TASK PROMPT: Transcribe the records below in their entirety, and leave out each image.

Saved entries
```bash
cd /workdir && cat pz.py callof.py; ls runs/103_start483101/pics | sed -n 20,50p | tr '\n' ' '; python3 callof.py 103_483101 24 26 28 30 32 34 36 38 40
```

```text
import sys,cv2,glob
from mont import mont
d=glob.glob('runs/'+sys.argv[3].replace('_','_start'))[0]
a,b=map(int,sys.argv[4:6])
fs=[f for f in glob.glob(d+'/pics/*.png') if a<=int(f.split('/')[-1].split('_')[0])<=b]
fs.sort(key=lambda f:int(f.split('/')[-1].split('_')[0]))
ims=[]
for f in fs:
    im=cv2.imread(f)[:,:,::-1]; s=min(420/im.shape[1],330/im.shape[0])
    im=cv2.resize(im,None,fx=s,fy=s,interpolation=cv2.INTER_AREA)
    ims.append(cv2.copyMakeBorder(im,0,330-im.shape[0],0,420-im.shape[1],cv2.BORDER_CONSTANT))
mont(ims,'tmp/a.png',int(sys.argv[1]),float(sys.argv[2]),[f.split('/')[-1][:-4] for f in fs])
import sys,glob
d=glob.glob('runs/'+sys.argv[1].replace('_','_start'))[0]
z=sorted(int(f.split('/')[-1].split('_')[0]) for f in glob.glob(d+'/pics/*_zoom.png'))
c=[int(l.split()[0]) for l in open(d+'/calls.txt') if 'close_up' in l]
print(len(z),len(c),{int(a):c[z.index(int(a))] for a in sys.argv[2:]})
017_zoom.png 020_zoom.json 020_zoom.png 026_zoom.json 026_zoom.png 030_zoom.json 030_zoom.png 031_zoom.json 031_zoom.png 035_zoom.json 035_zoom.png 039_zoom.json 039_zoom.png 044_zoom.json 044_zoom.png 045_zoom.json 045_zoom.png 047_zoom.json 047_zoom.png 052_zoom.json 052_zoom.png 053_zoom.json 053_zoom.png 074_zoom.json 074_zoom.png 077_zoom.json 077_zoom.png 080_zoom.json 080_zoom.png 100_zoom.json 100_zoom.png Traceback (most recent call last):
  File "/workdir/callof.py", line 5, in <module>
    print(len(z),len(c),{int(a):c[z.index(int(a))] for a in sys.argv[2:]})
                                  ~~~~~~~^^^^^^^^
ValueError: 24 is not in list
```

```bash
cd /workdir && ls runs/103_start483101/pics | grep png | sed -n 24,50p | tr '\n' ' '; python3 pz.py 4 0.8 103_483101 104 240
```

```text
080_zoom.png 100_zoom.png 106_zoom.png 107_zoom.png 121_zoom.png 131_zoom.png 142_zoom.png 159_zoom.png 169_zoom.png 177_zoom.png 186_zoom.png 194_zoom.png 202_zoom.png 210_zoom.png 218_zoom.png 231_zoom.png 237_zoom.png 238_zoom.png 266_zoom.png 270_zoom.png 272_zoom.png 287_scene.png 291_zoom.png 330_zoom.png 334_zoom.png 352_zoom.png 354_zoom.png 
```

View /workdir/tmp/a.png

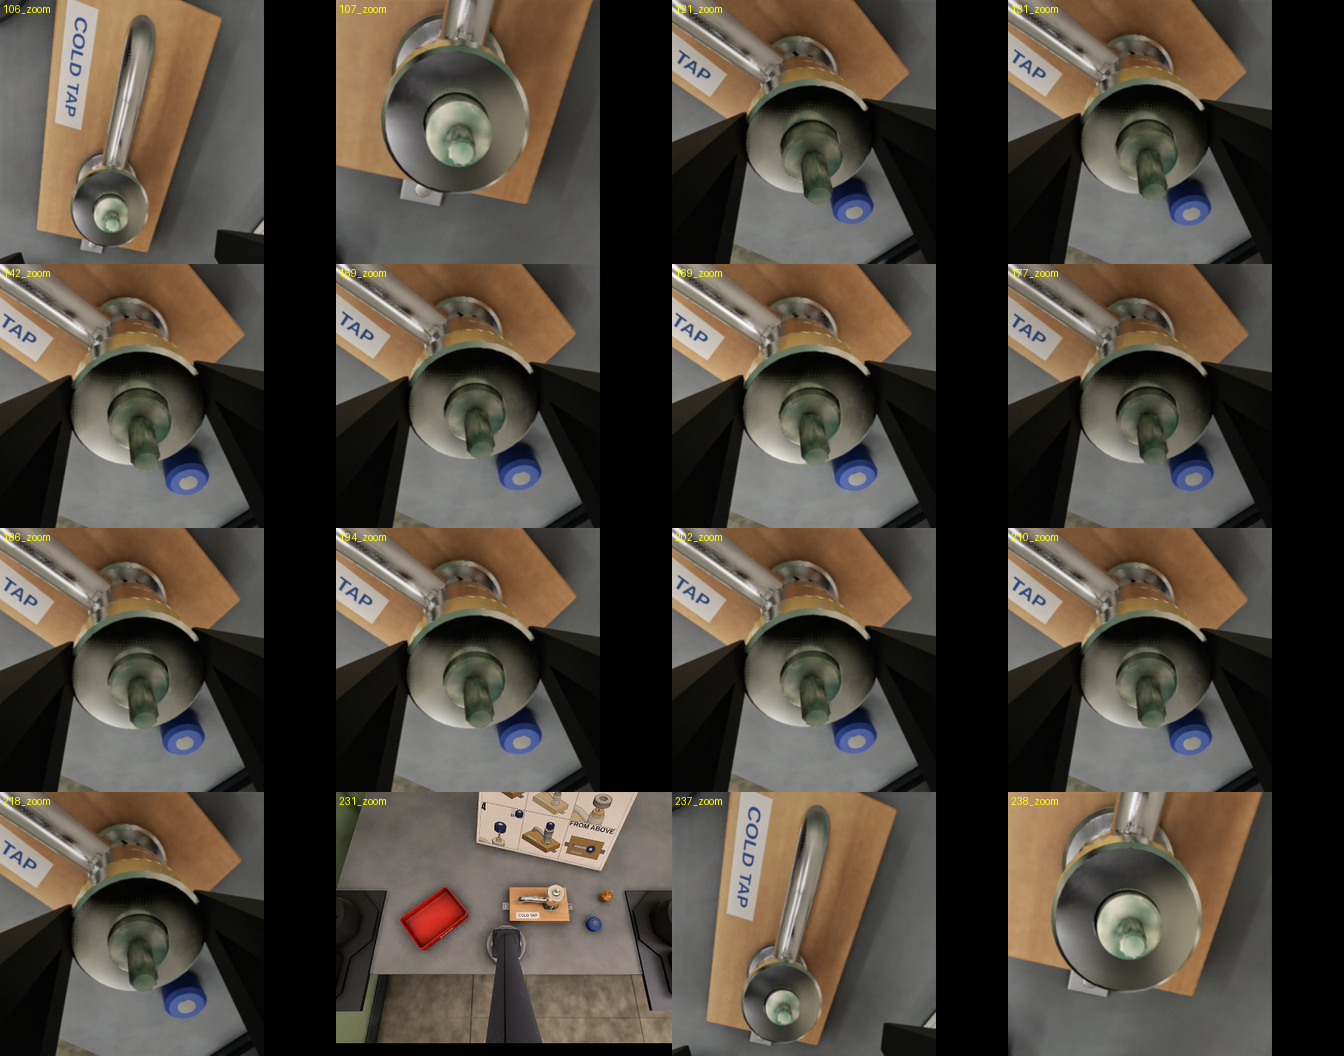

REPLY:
```bash
cd /workdir && cat pz.py callof.py; ls runs/103_start483101/pics | sed -n 20,50p | tr '\n' ' '; python3 callof.py 103_483101 24 26 28 30 32 34 36 38 40
```

```text
import sys,cv2,glob
from mont import mont
d=glob.glob('runs/'+sys.argv[3].replace('_','_start'))[0]
a,b=map(int,sys.argv[4:6])
fs=[f for f in glob.glob(d+'/pics/*.png') if a<=int(f.split('/')[-1].split('_')[0])<=b]
fs.sort(key=lambda f:int(f.split('/')[-1].split('_')[0]))
ims=[]
for f in fs:
    im=cv2.imread(f)[:,:,::-1]; s=min(420/im.shape[1],330/im.shape[0])
    im=cv2.resize(im,None,fx=s,fy=s,interpolation=cv2.INTER_AREA)
    ims.append(cv2.copyMakeBorder(im,0,330-im.shape[0],0,420-im.shape[1],cv2.BORDER_CONSTANT))
mont(ims,'tmp/a.png',int(sys.argv[1]),float(sys.argv[2]),[f.split('/')[-1][:-4] for f in fs])
import sys,glob
d=glob.glob('runs/'+sys.argv[1].replace('_','_start'))[0]
z=sorted(int(f.split('/')[-1].split('_')[0]) for f in glob.glob(d+'/pics/*_zoom.png'))
c=[int(l.split()[0]) for l in open(d+'/calls.txt') if 'close_up' in l]
print(len(z),len(c),{int(a):c[z.index(int(a))] for a in sys.argv[2:]})
017_zoom.png 020_zoom.json 020_zoom.png 026_zoom.json 026_zoom.png 030_zoom.json 030_zoom.png 031_zoom.json 031_zoom.png 035_zoom.json 035_zoom.png 039_zoom.json 039_zoom.png 044_zoom.json 044_zoom.png 045_zoom.json 045_zoom.png 047_zoom.json 047_zoom.png 052_zoom.json 052_zoom.png 053_zoom.json 053_zoom.png 074_zoom.json 074_zoom.png 077_zoom.json 077_zoom.png 080_zoom.json 080_zoom.png 100_zoom.json 100_zoom.png Traceback (most recent call last):
  File "/workdir/callof.py", line 5, in <module>
    print(len(z),len(c),{int(a):c[z.index(int(a))] for a in sys.argv[2:]})
                                  ~~~~~~~^^^^^^^^
ValueError: 24 is not in list
```

```bash
cd /workdir && ls runs/103_start483101/pics | grep png | sed -n 24,50p | tr '\n' ' '; python3 pz.py 4 0.8 103_483101 104 240
```

```text
080_zoom.png 100_zoom.png 106_zoom.png 107_zoom.png 121_zoom.png 131_zoom.png 142_zoom.png 159_zoom.png 169_zoom.png 177_zoom.png 186_zoom.png 194_zoom.png 202_zoom.png 210_zoom.png 218_zoom.png 231_zoom.png 237_zoom.png 238_zoom.png 266_zoom.png 270_zoom.png 272_zoom.png 287_scene.png 291_zoom.png 330_zoom.png 334_zoom.png 352_zoom.png 354_zoom.png 
```

View /workdir/tmp/a.png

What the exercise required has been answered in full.